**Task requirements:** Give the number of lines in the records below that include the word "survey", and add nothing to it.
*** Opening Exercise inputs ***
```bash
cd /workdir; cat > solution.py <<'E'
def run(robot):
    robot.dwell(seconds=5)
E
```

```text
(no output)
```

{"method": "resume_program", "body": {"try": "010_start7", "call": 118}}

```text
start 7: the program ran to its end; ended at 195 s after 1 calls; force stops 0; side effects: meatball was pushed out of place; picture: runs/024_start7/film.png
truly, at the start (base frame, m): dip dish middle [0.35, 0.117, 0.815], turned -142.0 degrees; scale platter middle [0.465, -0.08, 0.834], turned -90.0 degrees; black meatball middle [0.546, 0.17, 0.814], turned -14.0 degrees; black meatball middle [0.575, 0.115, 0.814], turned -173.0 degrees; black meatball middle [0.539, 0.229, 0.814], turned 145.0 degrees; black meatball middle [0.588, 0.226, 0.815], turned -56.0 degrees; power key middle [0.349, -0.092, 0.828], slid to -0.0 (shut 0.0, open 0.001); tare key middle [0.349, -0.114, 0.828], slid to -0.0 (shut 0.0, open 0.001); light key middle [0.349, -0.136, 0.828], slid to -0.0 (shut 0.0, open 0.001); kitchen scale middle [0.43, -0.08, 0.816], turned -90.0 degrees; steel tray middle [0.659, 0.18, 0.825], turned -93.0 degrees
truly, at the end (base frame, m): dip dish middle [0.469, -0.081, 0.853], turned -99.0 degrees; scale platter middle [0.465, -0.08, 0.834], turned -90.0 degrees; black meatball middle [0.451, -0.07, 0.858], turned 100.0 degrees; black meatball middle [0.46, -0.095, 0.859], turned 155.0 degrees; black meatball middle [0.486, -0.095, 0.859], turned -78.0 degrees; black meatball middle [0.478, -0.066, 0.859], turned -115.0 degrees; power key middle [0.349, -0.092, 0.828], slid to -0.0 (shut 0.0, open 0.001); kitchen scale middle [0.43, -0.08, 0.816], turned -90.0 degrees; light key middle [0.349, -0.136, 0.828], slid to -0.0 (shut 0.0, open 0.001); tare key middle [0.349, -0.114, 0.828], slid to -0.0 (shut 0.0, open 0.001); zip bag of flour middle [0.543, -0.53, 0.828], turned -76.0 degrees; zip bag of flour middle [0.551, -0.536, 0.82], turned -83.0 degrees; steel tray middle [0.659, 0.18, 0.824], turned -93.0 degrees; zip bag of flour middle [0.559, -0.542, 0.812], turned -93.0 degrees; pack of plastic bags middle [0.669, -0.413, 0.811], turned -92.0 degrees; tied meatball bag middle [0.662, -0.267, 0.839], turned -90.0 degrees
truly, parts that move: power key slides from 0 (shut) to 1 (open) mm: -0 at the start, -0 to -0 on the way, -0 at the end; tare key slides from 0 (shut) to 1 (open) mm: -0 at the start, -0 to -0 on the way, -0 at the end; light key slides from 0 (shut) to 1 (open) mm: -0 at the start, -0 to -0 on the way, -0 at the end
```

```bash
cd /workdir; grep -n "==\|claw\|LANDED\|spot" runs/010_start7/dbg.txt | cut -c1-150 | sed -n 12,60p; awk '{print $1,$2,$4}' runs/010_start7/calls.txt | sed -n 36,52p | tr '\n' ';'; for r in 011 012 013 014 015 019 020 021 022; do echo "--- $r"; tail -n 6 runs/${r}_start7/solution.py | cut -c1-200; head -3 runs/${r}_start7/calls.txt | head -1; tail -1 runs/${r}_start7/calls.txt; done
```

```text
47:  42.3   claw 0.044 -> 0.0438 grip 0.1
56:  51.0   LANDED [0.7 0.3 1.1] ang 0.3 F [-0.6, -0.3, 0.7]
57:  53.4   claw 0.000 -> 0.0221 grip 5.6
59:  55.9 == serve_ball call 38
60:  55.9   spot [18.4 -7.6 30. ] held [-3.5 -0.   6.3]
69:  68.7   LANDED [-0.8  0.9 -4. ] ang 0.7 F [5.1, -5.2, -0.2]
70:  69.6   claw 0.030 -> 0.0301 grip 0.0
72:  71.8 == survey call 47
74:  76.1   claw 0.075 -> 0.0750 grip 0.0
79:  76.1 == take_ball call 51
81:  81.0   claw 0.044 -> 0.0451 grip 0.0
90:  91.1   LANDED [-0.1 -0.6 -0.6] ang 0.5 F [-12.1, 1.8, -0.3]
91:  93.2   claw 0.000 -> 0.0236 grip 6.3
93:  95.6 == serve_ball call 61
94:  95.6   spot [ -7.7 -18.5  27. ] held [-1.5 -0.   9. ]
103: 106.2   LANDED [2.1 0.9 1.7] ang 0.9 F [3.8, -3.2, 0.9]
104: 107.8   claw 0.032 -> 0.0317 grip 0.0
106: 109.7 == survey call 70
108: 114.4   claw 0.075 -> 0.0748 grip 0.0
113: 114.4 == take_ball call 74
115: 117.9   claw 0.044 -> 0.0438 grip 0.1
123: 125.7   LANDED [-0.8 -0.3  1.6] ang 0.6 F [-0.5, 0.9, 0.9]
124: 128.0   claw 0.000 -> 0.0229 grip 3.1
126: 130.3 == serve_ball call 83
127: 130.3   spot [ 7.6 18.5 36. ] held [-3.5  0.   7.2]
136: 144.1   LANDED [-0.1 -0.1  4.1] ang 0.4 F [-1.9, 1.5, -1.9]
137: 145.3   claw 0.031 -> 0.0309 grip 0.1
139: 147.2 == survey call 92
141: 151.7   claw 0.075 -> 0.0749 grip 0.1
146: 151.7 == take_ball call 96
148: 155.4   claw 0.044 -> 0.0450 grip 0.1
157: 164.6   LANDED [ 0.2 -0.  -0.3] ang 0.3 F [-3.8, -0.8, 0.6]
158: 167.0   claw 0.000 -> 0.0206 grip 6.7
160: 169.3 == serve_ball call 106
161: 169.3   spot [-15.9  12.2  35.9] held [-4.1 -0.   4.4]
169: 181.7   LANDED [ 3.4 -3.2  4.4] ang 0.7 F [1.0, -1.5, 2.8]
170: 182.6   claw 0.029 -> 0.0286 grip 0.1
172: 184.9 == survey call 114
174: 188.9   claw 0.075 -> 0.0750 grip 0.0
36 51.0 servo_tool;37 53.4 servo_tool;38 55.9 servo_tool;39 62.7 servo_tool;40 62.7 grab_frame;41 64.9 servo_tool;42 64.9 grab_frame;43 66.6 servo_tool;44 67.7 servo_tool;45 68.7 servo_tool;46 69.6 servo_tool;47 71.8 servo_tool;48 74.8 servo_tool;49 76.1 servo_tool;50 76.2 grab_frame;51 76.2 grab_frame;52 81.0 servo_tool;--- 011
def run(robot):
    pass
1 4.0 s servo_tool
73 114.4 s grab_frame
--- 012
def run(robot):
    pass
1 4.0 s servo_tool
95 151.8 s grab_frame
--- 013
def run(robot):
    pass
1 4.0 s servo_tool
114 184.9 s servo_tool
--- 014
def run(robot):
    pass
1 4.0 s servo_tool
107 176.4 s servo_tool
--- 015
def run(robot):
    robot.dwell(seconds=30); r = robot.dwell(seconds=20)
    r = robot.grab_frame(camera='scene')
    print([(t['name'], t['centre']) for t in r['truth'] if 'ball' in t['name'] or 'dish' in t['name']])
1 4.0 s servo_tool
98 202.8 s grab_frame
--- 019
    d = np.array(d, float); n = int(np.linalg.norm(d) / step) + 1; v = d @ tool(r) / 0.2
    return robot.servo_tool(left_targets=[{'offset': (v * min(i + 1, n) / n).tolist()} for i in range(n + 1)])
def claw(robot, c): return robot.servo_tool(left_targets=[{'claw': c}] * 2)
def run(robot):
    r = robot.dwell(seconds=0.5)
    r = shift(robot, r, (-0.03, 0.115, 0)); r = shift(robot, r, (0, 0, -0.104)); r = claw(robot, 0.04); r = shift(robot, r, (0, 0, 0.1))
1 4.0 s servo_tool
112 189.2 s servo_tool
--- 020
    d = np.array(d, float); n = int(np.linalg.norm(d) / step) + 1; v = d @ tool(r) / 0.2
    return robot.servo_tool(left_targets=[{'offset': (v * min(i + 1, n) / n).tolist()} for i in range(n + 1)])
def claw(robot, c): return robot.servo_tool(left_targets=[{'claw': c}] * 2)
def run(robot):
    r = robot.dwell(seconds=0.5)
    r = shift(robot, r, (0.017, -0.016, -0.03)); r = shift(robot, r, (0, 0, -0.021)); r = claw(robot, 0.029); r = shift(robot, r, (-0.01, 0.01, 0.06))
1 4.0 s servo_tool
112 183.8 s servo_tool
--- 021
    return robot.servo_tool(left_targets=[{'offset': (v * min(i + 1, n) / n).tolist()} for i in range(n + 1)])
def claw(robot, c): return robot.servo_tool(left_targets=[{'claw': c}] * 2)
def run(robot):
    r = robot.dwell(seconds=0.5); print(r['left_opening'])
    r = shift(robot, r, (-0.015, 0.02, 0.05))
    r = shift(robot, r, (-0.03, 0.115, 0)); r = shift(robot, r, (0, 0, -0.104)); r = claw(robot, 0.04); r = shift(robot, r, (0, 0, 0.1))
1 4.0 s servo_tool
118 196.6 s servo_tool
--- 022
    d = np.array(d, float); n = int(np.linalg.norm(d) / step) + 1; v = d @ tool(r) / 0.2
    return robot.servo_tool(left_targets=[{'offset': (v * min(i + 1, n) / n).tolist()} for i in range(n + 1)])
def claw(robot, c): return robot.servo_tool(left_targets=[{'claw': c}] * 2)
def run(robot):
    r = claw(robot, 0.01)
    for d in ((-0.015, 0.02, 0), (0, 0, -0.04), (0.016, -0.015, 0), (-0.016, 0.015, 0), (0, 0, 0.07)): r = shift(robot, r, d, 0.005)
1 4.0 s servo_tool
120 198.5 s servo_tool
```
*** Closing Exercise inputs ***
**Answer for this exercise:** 4